陳其年聽到這聲音,僵硬的身體松緩下來,睜開眼睛看着游北,眨了眨,張開手做出要抱的姿态。

如果是在平時,游北是絕對不會抱的(至少游北自己是這麽jio着的)。哪能陳其年說抱就抱呢,才不養成他這壞習慣。

但是陳其年剛剛受了驚,所以可以破例一下。

只有這一次。

下不為例。

游北這麽說服了自己,毫不猶豫地把要抱抱的陳其年抱進了懷裏,有那麽一瞬間的不知所措,但求偶是生物的本能,他在三秒鐘之後就無師自通地輕輕拍起了陳其年的背,問:“做,噩夢了?”

陳其年把臉埋在他的脖頸裏面使勁兒點頭。

游北覺得奇怪。

陳其年的生活很單純,據游北所知,除了江一六那群家夥在學校裏面遇到陳其年會嘴賤一兩句,以及最近那個疑似陳叔叔的私生子的傻逼崔烈的事情之外,陳其年應該沒有遇到過其他不好的事情,怎麽最近會有那麽些不對勁呢?偶爾還會說些“你不在我身邊我沒有安全感”之類的話,也不像是騙他。

游北試着打聽過,陳其年卻說沒事。

他讓江一六去打聽,也沒打聽出學校內外有什麽人欺負陳其年。

至于那個崔烈,應該也沒有機會單獨接近陳其年。

游北想着這事兒,沒再說話,陳其年倒是轉移了話題,問:“江一六回去了嗎?”

游北點點頭:“嗯。”又說,“讓你不用,等我。”

“我有點緊張。”陳其年說。

游北問:“緊張什麽?”

“我也不知道。”陳其年沒有騙他,是真不知道,就是在游北出門之後感覺到了沒來由的忐忑不安。

大概,還是害怕游北背着自己又幹些來錢快的不好的事吧。

游北以前也不知道幹過些什麽,小小年紀居然還是個小富公!

這令陳其年有點方。

先前兩人确定關系後,游北幹了一件令陳其年很無語的事情:游北把他的存折和銀行卡都給陳其年了。得虧這房子是公家的,否則陳其年覺得他能連房産證一起給自己。

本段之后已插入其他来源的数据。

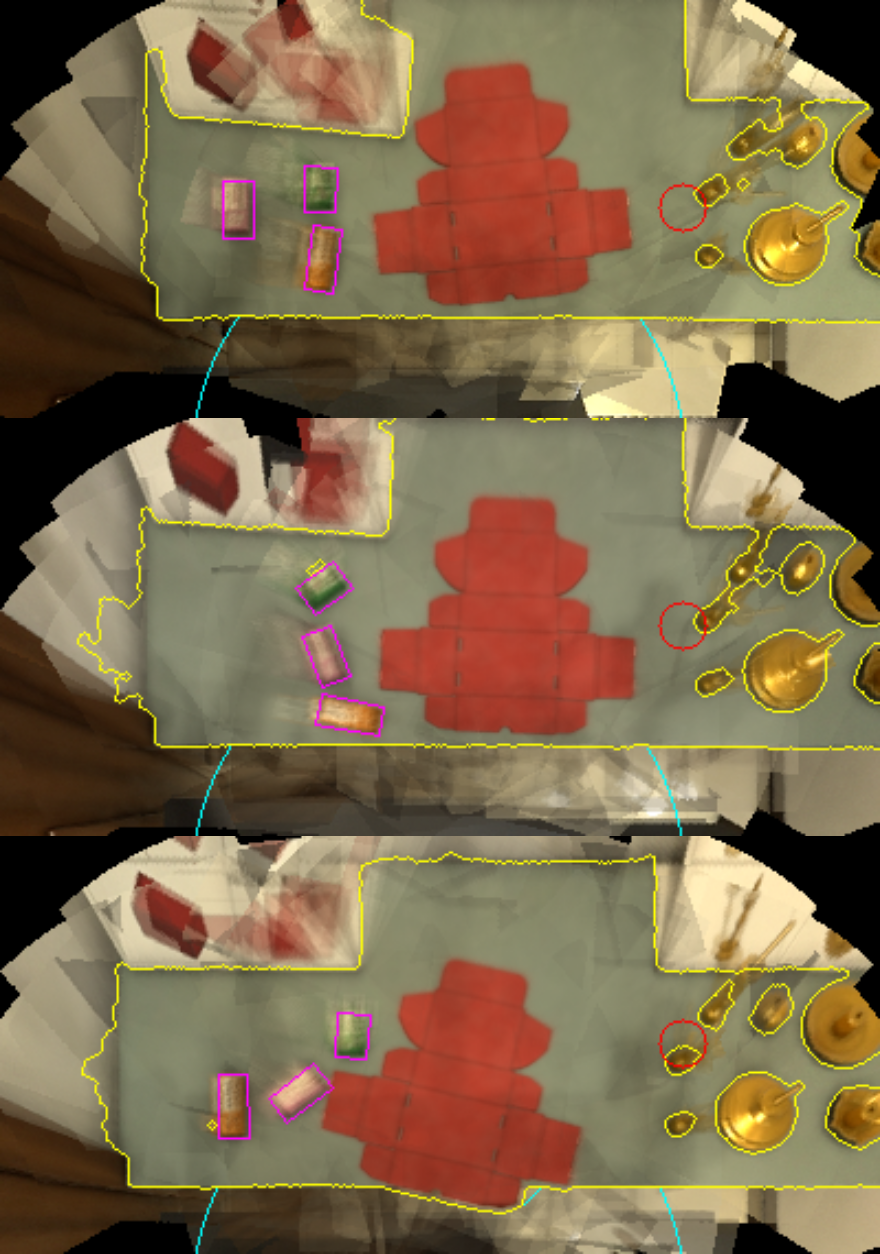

當時的陳其年有點懵:“你給我這些幹什麽?不是給了我一張卡了嗎?”雖然陳其年把那張銀行卡放在家裏面就沒再拿出去過。

游北冷酷地說:“怕丢。你給我,收着。”

陳其年:“……”

游北別過頭去不看他,進一步冷酷地說:“你也,可以花。”

陳其年:“……”

游小北拿錯了劇本,一定,絕對,肯定。

作者有話要說:觀衆朋友們也應該看出來了,北哥的學習能力是很強的,無論在什麽事情上。比如他可以踩着胡哥過婚姻這條河。六兒不孤獨,胡哥陪着你!